La Final que mereció dos campeones: el Toluca del Ojitos vs. el Atlas del Bigotón

Cuando llegó el momento de tirar penales para decretar al ganador del título del Verano 99 todo mundo lo sabía: Toluca y Atlas merecían ser campeones. La Final había quedado empatada 5-5 luego de 180 minutos de tiempo regular, más 30 de tiempo extra.

Los once Zorros ejecutaban el estilo LaVolpista: toques rápidos, velocidad, siempre con ventaja numérica. El Toluca del Ojitos gustaba de un trato más suave al balón pero era letal frente al marco.

Dos corrientes futboleras chocaban con la misma idea: ganar la Final de la Liga MX. Tras un vibrante 3-3 en la Ida, para el partido de regreso, jugado el domingo 6 de junio de 1999 en La Bombonera de Toluca, solo podía salir uno del infierno con la Copa en las manos.
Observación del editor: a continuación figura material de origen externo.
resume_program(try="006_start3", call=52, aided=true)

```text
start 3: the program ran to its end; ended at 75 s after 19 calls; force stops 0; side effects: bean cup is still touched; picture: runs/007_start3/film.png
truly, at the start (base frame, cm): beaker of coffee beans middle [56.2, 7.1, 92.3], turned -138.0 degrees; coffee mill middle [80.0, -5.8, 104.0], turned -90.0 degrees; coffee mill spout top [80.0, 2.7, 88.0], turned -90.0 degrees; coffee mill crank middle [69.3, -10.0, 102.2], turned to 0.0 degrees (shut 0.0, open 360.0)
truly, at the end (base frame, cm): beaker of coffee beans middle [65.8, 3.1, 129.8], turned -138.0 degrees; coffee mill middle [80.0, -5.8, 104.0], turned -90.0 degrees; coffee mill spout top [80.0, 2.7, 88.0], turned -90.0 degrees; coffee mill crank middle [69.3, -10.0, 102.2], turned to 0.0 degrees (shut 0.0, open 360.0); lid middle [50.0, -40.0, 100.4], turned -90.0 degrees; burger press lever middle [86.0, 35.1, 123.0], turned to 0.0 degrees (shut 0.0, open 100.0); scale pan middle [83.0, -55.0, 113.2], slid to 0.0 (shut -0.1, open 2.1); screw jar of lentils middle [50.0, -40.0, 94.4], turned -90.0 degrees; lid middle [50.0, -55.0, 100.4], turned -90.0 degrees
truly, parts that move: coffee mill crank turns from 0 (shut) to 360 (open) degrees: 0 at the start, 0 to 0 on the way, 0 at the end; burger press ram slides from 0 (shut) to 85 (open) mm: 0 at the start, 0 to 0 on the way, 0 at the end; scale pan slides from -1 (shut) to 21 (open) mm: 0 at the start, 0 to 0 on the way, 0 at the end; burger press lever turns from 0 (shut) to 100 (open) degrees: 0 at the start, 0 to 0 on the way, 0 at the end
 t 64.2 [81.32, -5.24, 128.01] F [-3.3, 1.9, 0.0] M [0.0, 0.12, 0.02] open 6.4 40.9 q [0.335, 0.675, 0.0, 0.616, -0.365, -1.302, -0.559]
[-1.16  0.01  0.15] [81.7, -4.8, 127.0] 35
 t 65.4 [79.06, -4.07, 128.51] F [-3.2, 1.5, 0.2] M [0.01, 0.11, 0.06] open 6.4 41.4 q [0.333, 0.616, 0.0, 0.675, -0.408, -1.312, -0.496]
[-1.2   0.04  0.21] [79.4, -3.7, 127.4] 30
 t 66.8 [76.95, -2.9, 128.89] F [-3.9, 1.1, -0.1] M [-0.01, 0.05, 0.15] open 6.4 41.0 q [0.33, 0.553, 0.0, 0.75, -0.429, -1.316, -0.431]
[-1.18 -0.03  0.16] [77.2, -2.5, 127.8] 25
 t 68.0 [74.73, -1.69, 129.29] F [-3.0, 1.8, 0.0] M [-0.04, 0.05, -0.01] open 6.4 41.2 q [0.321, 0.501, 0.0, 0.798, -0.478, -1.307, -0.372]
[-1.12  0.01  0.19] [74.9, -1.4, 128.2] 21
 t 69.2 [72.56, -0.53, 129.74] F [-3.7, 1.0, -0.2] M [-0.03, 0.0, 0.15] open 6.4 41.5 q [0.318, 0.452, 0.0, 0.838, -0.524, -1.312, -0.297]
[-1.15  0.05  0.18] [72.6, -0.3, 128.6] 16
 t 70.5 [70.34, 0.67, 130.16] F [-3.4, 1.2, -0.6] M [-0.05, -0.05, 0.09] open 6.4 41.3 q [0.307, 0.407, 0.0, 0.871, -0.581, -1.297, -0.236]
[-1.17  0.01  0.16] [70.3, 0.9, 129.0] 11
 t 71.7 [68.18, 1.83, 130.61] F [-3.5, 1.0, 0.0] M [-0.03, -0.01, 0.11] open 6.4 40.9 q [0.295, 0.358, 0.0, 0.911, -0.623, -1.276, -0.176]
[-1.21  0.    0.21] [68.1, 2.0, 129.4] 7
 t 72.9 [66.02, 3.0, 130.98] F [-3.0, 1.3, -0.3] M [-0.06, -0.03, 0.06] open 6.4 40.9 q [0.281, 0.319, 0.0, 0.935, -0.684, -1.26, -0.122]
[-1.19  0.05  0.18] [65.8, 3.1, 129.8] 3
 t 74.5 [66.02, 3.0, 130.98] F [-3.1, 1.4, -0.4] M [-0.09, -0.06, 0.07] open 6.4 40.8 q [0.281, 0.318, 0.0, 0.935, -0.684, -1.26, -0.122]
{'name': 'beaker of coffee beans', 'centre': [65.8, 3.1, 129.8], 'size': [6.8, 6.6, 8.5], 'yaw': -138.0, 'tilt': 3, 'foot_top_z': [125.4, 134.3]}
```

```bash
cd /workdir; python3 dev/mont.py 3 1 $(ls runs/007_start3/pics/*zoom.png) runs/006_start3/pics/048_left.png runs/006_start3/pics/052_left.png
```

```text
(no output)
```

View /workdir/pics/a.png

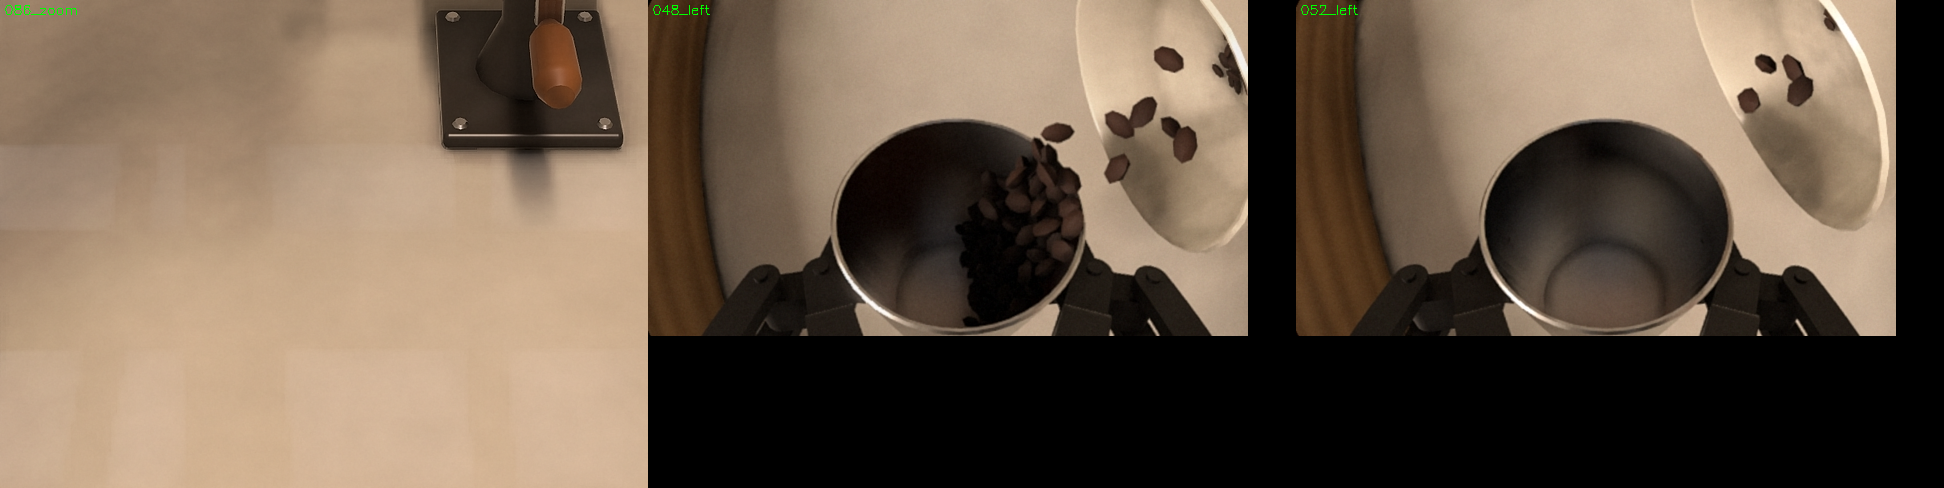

Cardozo y los Diablos; el joven Rafa Márquez con los Zorros

Ricardo La Volpe, técnico del Atlas, le fue fiel a su estilo hasta el último minuto con un joven Rafa Márquez y el talento de canteranos como César Andrade, Miguel Zepeda, Daniel Osorno y el orquestador Juan Pablo Rodríguez.

El Toluca de Enrique Meza era imponente, desde la portería con Hernán Cristante hasta el imparable José Saturnino Cardozo que llegaba como campeón de goleo con 15 anotaciones en temporada regular y 4 goles de Liguilla al partido definitivo.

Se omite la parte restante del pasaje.